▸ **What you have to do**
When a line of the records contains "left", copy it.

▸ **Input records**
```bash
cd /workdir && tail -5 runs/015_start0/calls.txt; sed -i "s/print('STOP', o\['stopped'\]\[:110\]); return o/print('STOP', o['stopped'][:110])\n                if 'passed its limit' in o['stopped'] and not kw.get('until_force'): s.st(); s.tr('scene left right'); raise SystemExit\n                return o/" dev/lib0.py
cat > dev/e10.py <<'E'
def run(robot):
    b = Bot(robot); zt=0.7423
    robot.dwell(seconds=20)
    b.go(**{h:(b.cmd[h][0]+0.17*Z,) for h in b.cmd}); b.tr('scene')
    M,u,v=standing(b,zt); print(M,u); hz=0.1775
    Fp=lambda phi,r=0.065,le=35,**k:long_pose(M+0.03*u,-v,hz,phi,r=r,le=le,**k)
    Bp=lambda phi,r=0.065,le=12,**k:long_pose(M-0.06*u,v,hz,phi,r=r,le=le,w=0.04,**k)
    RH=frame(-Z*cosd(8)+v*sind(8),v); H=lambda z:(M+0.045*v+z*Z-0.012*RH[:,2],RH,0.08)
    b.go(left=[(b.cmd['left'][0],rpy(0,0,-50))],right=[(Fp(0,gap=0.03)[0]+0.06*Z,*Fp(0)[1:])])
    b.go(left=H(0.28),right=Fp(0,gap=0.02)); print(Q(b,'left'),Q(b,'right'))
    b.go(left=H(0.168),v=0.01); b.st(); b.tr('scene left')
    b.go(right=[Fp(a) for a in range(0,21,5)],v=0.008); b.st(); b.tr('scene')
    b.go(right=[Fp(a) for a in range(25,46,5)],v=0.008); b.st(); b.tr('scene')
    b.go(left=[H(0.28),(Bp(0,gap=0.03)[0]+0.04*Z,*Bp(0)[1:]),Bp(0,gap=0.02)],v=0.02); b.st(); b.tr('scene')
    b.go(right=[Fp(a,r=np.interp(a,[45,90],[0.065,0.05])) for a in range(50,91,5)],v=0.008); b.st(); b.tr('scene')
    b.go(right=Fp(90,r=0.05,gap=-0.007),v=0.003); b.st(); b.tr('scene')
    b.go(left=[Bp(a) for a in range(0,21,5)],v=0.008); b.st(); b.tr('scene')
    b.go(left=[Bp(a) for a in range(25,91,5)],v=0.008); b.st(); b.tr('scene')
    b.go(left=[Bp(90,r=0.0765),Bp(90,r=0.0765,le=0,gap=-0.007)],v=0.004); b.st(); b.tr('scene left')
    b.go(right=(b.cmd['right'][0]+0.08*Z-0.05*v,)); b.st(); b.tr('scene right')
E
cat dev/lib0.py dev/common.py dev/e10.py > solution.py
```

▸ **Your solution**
cd /workdir && tail -5 runs/015_start0/calls.txt; sed -i "s/print('STOP', o\['stopped'\]\[:110\]); return o/print('STOP', o['stopped'][:110])\n                if 'passed its limit' in o['stopped'] and not kw.get('until_force'): s.st(); s.tr('scene left right'); raise SystemExit\n                return o/" dev/lib0.py
    b.go(left=[(b.cmd['left'][0],rpy(0,0,-50))],right=[(Fp(0,gap=0.03)[0]+0.06*Z,*Fp(0)[1:])])
    b.go(left=H(0.28),right=Fp(0,gap=0.02)); print(Q(b,'left'),Q(b,'right'))
    b.go(left=H(0.168),v=0.01); b.st(); b.tr('scene left')
    b.go(left=[H(0.28),(Bp(0,gap=0.03)[0]+0.04*Z,*Bp(0)[1:]),Bp(0,gap=0.02)],v=0.02); b.st(); b.tr('scene')
    b.go(left=[Bp(a) for a in range(0,21,5)],v=0.008); b.st(); b.tr('scene')
    b.go(left=[Bp(a) for a in range(25,91,5)],v=0.008); b.st(); b.tr('scene')
    b.go(left=[Bp(90,r=0.0765),Bp(90,r=0.0765,le=0,gap=-0.007)],v=0.004); b.st(); b.tr('scene left')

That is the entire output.